Italian-born Albert Uderzo has died in France at age 92, for more than half a century the artist of the most popular comic strip in the world. Not a bad legacy. R.I.P.
I don’t recall where I first heard of Asterix but I remember the first time I actually saw a volume was in my high school second year Spanish class. Unfortunately, the ones in the classroom were in French. I loved the artwork by Albert Uderzo, though!
That was in 1974. Not long after that, I found some volumes in English and bought one. Suddenly, Asterix was my new favorite thing!
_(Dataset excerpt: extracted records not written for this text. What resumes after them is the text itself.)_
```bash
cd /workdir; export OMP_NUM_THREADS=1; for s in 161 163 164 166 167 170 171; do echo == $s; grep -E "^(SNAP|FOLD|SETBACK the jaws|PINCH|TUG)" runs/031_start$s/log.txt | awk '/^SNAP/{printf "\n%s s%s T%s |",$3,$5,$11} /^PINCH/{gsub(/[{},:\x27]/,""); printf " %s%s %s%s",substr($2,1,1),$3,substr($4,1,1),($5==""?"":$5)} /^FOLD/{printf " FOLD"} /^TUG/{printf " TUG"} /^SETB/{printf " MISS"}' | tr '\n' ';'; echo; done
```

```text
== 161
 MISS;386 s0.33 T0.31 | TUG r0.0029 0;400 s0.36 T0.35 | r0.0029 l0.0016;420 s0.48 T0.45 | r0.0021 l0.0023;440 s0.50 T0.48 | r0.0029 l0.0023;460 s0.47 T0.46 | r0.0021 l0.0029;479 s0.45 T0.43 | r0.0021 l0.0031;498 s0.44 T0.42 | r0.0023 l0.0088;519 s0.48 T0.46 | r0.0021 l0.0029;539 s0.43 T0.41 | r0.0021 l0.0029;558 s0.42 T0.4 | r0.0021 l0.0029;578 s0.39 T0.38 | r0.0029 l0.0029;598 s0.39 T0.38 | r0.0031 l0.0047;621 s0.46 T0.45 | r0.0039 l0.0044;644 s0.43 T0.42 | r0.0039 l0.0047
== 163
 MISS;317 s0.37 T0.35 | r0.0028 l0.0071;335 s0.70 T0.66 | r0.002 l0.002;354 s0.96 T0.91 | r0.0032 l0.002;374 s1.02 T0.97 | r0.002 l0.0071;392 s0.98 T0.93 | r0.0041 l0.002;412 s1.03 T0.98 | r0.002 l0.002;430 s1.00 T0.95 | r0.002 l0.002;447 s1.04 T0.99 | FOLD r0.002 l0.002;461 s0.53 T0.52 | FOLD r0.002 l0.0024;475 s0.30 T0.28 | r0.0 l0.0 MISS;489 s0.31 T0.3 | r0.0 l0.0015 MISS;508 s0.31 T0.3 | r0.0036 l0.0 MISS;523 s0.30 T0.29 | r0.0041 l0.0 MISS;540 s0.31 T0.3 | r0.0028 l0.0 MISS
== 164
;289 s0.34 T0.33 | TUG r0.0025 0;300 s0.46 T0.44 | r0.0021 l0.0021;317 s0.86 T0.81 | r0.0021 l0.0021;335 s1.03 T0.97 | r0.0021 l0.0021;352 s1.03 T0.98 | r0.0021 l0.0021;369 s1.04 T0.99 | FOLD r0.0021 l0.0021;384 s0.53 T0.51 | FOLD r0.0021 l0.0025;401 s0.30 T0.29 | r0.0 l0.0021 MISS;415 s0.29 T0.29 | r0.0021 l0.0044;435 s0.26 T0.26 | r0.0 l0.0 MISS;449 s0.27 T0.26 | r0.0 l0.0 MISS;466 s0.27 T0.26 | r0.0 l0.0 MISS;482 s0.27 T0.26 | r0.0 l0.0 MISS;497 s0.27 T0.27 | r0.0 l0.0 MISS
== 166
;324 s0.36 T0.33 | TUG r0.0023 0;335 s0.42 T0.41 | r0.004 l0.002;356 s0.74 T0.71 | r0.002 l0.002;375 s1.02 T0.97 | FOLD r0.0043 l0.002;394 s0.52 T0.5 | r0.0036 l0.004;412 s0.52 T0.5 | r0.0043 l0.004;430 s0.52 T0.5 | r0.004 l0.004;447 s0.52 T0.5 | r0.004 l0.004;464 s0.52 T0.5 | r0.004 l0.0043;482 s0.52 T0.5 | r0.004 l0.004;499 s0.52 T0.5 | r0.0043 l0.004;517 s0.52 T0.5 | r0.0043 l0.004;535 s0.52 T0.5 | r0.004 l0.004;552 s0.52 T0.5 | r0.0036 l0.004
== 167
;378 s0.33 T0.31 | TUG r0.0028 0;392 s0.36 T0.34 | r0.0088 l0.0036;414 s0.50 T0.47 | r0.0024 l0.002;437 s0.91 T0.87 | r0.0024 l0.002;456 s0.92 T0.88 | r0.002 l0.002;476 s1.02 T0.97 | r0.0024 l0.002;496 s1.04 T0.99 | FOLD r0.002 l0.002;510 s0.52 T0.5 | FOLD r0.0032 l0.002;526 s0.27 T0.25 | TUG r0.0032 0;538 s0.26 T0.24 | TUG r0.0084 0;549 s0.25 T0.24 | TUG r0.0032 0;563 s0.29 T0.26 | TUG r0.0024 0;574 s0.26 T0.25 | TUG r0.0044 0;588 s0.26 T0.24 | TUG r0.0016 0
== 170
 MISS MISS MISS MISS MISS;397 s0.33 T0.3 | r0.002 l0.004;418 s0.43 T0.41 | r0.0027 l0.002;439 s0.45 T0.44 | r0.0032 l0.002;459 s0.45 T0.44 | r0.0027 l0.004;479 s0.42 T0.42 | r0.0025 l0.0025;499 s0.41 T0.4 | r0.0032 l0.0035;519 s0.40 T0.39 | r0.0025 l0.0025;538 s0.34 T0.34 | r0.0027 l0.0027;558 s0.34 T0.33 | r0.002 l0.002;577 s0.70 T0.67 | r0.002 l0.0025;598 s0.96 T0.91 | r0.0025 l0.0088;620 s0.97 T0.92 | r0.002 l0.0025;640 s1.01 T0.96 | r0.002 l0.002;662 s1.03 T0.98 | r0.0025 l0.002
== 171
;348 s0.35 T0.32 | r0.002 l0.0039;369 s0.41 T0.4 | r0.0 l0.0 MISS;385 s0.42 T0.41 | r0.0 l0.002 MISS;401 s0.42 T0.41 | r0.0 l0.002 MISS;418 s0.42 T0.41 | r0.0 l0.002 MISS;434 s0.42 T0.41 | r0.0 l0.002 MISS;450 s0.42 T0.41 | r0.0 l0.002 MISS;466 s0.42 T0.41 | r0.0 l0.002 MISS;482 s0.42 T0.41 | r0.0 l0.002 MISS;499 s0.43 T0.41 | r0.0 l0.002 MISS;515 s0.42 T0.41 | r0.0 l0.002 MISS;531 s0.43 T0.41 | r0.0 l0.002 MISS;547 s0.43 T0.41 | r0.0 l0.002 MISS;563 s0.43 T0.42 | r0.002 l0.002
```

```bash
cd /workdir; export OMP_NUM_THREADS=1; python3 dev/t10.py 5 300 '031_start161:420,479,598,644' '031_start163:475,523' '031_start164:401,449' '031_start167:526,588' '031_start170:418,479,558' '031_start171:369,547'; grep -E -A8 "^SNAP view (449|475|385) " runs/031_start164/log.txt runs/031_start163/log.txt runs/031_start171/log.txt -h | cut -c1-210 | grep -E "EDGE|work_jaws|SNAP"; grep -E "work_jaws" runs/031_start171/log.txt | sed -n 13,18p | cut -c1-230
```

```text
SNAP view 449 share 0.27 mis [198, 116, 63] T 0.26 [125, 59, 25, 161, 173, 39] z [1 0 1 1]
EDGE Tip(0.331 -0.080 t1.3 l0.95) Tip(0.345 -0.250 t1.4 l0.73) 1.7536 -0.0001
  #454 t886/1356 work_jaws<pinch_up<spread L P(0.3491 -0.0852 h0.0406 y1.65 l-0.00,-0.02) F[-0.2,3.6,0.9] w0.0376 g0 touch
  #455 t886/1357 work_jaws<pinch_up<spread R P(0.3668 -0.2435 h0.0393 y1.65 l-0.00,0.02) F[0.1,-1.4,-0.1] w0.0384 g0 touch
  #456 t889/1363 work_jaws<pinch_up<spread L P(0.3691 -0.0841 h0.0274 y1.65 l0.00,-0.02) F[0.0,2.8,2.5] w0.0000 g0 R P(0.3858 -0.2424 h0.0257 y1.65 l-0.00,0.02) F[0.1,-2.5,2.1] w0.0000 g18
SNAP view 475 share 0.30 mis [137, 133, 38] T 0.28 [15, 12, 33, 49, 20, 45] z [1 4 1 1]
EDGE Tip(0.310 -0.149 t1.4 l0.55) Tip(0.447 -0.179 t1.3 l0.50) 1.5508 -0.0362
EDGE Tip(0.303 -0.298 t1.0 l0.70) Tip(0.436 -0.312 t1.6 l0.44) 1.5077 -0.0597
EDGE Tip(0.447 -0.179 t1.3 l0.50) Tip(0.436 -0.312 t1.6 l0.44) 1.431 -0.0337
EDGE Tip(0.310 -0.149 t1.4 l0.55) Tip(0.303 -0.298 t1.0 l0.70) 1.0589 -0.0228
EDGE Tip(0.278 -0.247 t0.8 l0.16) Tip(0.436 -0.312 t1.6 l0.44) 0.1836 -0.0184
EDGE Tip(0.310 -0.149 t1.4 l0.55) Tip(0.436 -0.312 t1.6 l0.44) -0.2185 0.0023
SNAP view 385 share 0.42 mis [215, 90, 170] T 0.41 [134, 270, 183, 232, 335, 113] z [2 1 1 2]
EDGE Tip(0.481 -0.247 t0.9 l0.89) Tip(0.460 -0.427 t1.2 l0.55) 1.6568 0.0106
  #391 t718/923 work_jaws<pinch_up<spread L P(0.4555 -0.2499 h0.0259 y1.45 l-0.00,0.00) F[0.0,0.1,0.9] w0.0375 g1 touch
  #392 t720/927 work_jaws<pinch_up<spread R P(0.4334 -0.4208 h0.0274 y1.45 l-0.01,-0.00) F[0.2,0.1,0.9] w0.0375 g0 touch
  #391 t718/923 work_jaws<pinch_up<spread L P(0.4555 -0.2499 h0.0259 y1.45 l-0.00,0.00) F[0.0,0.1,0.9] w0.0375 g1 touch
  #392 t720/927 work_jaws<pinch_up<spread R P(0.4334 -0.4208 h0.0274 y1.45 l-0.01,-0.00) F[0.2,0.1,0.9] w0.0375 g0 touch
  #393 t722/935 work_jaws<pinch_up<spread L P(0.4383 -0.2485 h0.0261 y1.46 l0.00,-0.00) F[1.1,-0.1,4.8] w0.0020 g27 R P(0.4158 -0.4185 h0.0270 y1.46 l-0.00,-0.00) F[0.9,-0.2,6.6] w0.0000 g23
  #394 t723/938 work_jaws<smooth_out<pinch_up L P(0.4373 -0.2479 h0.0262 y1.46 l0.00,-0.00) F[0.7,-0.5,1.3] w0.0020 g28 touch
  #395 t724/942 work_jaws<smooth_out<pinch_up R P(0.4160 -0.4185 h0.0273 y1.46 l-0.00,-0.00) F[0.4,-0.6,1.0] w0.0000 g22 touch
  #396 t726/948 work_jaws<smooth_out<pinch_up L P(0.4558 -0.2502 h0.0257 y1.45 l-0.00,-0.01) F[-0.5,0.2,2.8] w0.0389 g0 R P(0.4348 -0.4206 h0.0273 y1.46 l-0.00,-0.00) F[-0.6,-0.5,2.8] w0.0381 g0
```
The writing by Rene Goscinny, was exciting and funny (even in translation), the satire pointed, and the artwork unfailingly charming, clever, and cute.
While I was buying up every Asterix book I could find (often erroneously shelved in the Children’s section of bookstores), there was even an attempt in the late 1970s to syndicate the strip in American newspapers, with an all-new translation and art additions. When someone wrote a letter to the local paper complaining that it wasn’t funny, I, myself, wrote a letter defending it. It was canceled anyway.
Still to come were the cartoons, the brilliantly made live-action films, the popular video game, and more and more albums, each almost as brilliant as the last.
After Goscinny’s death, Uderzo took on the writing himself without a single misstep. Upon his retirement many years later at age 84, a great search was run for successors and the strip carries on today.